Pick a relatively long distance drive you make occasionally. Make it 250 miles or more.
Set the destination on your GPS.
Drive it at the speed limit, then drive it in a typically "hurried' manner.
The little difference in travel time is an awakening revelation. It's not worth it to speed.
4.16 hours to go 250 miles @ 60 mph (250 minutes)
3.57 hours to go 250 miles @ 70 mph (214 minutes)
10 mph saves me 36 minutes in your example. That is fairly significant, especially when you make the trip even longer.
10.00 hours to go 600 miles @ 60 mph (600 minutes)
8.57 hours to go 600 miles @ 70 mph (514 minutes)
On a day trip, I save 86 minutes. That's almost an hour and a half saved! That is very significant IMO. Last roadtrip of this length I did, I cruised the whole way @ 60, and I was really wishing I had reached the end 86 minutes sooner.
In day to day driving, your case is true--going 100 mph on the interstate for your 10 mile commute is not a vast improvement over going 60. Yet people do it all the time.
since everyone here gets a license whether or not they can see or drive
Or are here legally, etc etc.
I personally wonder how drivers licenses in one state are valid in the next, as the certification process has to be radically different. In my area of MD, to obtain a license, the applicant merely drives a ridiculously easy, impractical, contrived course. There is NO "on-road testing" with an MVA/DMV instructor. They try to implement it, but they cannot.
20 hours of drive time with a Drivers' Ed instructor, of dubious quality, and take 10 minutes to drive a course and BAM!, I have a license good in all 50 states and even the Great White North.
:back2topic:
The video does not state that excessive speed was a key factor in the accident.
They don't show a speed limit sign, they don't show how fast the young woman was driving her car, and they don't establish that the young woman could have stopped her car had she been going X miles an hour slower than she was.

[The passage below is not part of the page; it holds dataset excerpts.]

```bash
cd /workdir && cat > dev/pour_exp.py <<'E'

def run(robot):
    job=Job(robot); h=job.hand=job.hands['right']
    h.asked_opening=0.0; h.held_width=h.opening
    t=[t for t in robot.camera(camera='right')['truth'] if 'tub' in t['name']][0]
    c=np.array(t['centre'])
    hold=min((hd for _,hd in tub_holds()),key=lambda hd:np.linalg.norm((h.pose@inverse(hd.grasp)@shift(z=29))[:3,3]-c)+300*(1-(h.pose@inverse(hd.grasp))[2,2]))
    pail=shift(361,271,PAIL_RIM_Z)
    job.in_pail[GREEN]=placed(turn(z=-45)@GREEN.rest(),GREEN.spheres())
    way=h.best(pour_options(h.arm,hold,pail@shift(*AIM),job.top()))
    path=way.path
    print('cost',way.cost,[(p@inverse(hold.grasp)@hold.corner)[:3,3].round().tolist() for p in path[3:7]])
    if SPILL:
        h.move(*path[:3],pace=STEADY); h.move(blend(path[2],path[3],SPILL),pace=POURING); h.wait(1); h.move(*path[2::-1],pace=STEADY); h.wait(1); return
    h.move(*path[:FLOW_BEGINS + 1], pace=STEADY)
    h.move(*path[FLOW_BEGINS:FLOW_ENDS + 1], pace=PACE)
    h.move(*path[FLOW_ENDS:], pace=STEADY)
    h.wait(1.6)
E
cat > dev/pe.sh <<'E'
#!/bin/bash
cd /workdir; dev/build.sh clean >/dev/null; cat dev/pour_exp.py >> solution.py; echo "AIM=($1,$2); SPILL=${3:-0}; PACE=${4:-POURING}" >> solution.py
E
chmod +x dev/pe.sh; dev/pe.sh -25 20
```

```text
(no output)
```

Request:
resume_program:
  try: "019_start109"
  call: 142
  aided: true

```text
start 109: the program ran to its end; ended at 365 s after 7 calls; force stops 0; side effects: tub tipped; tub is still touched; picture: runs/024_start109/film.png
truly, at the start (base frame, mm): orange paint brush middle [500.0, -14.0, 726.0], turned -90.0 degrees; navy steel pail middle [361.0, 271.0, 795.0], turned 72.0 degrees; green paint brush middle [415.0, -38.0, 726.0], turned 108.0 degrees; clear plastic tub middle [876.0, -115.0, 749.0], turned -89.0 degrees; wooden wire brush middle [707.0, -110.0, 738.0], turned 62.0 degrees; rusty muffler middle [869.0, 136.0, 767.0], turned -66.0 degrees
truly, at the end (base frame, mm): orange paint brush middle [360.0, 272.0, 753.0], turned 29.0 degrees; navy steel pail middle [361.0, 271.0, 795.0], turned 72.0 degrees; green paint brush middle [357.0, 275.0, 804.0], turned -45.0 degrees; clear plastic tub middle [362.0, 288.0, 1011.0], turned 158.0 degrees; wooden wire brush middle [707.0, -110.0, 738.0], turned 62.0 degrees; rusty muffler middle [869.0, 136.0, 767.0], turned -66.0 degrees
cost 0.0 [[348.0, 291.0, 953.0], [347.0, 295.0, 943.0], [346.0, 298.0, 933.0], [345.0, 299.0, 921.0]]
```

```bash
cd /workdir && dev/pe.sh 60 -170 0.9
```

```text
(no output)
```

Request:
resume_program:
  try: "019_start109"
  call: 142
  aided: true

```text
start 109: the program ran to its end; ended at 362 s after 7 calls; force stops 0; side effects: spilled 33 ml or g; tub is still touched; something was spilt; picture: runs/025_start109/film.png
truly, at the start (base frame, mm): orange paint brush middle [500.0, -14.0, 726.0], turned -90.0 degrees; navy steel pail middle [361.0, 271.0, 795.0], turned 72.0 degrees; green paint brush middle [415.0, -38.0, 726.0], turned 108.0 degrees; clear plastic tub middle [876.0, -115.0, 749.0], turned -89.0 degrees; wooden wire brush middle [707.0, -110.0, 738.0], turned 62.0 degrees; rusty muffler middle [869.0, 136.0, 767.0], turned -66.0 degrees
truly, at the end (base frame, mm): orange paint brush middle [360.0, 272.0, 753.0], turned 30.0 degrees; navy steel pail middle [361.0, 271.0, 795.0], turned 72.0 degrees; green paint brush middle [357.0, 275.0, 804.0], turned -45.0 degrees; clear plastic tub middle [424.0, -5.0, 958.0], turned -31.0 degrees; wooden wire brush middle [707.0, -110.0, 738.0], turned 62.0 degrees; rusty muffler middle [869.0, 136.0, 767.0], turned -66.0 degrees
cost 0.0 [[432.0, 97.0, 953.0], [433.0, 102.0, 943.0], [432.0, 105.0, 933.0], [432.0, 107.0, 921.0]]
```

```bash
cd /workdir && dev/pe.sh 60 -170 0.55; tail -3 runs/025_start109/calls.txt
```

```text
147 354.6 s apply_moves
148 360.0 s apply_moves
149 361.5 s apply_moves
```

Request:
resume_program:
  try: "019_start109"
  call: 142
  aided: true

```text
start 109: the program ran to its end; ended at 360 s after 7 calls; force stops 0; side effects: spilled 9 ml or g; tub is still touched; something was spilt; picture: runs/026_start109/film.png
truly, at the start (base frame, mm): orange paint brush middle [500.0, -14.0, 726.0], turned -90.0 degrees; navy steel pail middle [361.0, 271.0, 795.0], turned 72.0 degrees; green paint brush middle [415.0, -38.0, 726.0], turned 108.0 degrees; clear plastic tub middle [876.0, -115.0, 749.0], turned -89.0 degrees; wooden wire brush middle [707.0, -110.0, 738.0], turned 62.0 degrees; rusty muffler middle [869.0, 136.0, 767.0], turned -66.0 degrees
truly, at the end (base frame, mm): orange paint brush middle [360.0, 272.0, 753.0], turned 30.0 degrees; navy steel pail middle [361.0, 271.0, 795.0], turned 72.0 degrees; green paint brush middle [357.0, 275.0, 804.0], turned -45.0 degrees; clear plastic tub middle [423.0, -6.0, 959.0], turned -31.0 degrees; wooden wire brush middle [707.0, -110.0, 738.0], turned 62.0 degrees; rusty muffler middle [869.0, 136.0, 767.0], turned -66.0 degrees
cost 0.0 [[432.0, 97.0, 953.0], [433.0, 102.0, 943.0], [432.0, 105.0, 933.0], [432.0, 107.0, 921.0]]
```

Also, the young woman isn't at fault IMO, it was pedestrian error (The pedestrian is also jaywalking). Especially as the video doesn't actually say she did anything wrong.
Bad parenting was also a factor. Would it have killed him to park his car on the same side of the street as the school? Would it have killed him to get out of the car and walk with his kids? Shoot, would it have killed him to park his car at least
at a crosswalk?
Will it put the Fear of God into young female drivers? I'd say so. For that target audience, your appeal against maternal instinct might even be more effective than the visceral gore-fest accident videos shown infamously in the US. However, the video doesn't stand up to scrutiny, but pathos is a mighty powerful thing, and you play it heavily.
I think your video will do what you want it to do.